トランプの「マスクをしない」心を操る再選戦略

日本人が知らない「狂ったアメリカ」驚愕の真実

アメリカの人々はなぜ「マスク」の着用を嫌悪するのか(写真:AP/アフロ)
トランプ大統領に代表されるように、アメリカでは「マスク」の着用を拒否・否定する人が多く存在する。彼らはなぜ「マスク」の着用を嫌悪するのか。日本人が理解できない彼らの思想・信条について、『現代アメリカ政治とメディア』の著者でNY在住のジャーナリストである津山恵子氏が解説する。

ホワイトハウスが感染拡大の震源地

アメリカは、新型コロナウイルス感染の夏の第2波を抑え込むのに失敗した。寒くなって第3波が襲いかかってきている。多くの企業が、来春までの自宅勤務を決定し、本格的な経済回復がいつになるのかは、不透明だ。

『現代アメリカ政治とメディア』(書影をクリックするとアマゾンのサイトにジャンプします)

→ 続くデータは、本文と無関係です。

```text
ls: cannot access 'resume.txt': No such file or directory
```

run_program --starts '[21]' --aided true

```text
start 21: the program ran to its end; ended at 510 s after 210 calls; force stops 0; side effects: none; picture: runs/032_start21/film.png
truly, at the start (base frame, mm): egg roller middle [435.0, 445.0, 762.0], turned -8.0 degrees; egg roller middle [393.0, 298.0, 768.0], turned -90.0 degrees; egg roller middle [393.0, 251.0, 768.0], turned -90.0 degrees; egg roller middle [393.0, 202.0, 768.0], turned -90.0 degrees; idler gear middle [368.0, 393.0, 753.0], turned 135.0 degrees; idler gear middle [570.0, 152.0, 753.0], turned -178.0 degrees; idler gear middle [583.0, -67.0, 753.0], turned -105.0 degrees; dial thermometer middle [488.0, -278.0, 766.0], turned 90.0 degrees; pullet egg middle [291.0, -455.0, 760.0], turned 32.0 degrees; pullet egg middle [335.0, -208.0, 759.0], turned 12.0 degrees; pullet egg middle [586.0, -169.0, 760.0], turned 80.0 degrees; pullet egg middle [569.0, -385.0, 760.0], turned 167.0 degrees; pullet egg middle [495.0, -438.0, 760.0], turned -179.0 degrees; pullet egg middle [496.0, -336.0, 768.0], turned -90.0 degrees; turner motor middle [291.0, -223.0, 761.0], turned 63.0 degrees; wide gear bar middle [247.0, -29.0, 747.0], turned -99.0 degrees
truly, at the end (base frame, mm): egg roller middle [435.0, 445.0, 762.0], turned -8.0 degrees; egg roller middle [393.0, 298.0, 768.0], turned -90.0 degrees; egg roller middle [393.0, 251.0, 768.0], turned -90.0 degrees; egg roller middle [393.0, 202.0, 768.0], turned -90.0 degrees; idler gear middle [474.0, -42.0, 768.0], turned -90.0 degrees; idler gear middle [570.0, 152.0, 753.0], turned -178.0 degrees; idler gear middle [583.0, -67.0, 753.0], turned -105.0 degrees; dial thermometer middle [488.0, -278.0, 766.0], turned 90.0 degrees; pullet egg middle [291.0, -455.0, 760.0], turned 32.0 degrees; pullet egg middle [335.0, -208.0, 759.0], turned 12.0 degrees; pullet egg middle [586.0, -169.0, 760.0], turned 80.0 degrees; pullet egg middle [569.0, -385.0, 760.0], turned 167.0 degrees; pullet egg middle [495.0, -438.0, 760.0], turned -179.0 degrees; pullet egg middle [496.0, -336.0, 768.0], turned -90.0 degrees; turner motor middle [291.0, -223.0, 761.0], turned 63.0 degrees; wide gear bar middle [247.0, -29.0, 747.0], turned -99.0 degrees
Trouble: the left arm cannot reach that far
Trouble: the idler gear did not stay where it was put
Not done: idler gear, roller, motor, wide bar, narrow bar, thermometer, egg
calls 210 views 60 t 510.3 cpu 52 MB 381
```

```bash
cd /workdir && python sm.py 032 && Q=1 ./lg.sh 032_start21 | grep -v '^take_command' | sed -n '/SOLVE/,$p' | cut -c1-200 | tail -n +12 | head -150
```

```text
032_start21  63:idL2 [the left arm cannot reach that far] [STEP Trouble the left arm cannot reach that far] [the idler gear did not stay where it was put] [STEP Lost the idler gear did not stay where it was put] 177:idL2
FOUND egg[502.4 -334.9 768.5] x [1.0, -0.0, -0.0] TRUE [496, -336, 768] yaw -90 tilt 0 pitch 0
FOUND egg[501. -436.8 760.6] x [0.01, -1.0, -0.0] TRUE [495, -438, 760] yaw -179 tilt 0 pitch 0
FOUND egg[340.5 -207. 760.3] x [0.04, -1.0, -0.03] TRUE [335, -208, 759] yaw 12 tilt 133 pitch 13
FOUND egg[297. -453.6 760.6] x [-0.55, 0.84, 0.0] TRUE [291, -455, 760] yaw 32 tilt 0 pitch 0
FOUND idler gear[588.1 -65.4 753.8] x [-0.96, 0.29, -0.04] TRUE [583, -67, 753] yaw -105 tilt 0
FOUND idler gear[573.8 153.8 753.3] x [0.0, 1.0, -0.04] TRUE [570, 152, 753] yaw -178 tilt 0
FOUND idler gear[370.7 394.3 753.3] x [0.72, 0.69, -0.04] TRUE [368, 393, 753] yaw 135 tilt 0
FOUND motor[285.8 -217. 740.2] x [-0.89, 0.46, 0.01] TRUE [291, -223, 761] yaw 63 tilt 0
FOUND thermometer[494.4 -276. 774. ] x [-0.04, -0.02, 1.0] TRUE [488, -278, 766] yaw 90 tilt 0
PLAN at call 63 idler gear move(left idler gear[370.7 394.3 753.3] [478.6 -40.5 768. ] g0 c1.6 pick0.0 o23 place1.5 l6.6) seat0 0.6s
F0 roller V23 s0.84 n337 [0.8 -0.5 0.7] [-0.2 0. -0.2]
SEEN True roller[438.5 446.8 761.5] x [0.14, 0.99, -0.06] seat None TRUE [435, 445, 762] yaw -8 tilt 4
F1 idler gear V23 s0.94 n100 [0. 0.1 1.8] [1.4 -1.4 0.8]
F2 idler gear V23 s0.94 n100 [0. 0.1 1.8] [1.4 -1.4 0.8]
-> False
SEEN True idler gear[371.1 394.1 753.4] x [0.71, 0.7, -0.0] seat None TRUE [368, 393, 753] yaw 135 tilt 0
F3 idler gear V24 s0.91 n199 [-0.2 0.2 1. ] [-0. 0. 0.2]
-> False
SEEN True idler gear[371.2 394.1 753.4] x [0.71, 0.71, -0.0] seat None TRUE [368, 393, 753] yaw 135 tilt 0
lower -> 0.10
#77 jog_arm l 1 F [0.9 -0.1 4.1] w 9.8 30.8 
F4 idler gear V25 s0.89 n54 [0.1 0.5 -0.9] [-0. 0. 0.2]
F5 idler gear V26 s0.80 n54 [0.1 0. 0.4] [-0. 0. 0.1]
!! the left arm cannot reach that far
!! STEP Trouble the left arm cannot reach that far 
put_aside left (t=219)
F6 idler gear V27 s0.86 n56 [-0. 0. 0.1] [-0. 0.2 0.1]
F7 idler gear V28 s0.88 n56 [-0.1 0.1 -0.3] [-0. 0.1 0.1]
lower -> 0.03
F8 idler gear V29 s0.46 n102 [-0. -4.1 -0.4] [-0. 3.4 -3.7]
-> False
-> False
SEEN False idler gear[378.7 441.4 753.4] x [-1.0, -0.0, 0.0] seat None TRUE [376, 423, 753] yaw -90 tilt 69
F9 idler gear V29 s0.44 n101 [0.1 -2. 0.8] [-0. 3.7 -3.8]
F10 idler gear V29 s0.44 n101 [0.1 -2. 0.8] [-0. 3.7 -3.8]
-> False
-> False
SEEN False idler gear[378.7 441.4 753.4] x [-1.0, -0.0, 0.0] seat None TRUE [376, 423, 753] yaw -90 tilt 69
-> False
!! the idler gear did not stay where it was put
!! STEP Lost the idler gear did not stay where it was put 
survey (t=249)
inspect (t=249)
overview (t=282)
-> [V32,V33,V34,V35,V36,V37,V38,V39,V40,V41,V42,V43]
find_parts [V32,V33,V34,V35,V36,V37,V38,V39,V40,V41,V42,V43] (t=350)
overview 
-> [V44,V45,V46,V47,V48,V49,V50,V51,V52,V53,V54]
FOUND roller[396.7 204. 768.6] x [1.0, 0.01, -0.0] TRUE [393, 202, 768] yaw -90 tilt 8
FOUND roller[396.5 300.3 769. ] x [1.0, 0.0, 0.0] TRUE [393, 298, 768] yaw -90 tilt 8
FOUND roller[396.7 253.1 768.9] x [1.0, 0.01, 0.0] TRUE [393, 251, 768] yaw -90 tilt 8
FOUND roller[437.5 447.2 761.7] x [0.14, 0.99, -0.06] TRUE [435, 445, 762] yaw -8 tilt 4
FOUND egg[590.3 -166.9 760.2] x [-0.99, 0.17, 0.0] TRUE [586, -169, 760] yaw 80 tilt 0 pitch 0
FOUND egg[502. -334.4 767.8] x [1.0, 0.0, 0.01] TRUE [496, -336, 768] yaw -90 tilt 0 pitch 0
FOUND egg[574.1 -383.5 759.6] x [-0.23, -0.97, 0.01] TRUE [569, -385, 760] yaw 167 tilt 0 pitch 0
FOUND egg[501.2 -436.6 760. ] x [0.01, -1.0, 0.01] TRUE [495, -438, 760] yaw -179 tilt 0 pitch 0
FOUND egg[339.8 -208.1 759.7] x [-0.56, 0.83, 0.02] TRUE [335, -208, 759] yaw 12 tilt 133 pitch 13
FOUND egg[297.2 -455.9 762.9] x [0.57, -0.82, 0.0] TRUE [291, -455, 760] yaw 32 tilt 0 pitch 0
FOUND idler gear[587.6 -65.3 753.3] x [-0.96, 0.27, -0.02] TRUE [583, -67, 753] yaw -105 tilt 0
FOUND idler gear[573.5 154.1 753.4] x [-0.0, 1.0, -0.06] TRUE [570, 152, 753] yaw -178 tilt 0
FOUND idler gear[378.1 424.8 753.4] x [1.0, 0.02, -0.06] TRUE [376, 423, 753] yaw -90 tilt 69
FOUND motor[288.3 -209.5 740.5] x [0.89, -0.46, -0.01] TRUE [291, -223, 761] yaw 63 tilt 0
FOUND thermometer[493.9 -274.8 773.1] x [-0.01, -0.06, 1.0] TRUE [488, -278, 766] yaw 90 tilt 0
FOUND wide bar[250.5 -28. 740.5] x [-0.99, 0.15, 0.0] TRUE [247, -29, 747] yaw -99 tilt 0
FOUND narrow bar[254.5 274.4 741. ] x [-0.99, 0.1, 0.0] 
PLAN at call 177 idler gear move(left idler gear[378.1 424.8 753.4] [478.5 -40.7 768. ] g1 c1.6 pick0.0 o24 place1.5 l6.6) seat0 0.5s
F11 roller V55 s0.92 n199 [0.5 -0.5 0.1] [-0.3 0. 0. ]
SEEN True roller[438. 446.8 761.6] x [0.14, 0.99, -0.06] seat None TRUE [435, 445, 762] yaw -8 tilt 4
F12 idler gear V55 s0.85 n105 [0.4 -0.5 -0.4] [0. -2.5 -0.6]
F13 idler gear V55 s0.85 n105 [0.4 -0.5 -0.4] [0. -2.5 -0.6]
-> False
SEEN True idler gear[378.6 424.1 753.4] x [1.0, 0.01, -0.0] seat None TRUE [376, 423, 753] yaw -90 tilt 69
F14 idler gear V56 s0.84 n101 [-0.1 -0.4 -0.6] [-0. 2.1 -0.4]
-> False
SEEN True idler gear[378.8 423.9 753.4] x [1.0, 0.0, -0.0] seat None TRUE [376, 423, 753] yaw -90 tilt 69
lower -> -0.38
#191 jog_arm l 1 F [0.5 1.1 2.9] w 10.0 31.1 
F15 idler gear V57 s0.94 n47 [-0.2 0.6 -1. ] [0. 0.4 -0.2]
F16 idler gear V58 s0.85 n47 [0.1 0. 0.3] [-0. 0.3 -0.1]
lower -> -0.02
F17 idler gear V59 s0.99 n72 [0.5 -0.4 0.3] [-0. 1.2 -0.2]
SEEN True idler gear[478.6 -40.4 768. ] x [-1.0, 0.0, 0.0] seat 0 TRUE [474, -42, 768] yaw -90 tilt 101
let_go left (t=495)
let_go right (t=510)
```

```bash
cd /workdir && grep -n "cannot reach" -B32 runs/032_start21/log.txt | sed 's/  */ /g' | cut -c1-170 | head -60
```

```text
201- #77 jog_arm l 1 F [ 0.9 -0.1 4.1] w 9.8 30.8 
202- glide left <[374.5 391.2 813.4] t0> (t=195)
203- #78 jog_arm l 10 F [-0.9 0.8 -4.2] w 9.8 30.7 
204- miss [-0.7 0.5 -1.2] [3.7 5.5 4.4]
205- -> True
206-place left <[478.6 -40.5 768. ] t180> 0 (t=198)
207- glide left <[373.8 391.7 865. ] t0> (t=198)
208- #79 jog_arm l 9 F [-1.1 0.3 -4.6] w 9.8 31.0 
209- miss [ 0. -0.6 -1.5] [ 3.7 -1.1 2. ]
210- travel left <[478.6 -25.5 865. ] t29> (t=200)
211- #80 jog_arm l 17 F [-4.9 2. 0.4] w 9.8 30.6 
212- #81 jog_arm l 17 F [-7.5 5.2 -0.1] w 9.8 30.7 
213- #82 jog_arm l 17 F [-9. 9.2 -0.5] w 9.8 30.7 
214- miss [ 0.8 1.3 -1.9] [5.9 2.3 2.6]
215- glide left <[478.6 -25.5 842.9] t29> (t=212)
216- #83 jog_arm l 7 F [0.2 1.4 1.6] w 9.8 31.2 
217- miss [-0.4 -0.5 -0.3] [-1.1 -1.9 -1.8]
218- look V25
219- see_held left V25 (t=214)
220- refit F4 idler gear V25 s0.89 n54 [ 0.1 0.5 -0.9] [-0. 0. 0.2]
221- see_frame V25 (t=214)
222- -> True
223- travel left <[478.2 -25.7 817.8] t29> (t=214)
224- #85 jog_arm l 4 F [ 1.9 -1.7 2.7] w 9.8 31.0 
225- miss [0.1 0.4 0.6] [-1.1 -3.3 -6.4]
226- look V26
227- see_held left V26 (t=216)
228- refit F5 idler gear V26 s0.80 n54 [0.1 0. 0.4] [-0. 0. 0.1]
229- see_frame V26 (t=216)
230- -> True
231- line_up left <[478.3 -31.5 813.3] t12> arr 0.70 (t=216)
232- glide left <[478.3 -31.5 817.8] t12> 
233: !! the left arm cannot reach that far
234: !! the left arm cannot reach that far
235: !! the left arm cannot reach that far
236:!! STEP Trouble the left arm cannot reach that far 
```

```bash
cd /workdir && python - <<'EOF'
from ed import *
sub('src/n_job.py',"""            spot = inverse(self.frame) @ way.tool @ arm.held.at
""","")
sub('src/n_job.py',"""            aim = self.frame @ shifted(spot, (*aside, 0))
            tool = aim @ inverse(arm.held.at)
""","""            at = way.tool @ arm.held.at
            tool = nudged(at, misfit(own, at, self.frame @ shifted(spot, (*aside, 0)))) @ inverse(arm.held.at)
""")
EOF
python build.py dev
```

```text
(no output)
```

アメリカが、新型コロナに翻弄される深刻な事態になった一要因は、「マスク」の着用を拒否・否定している国民が多くいるためと言っていいだろう。11月3日に投開票のアメリカ大統領選挙直前なだけに、この「マスク問題」が、選挙戦にも大きな影を落としている。

国家のトップであるトランプ大統領を始め、白人、保守派、リバタリアン、信心深いキリスト教信者など多くの人が、マスク着用を拒否し、その有効性を否定している。このため、だらだらと感染率が高い状況が続いている。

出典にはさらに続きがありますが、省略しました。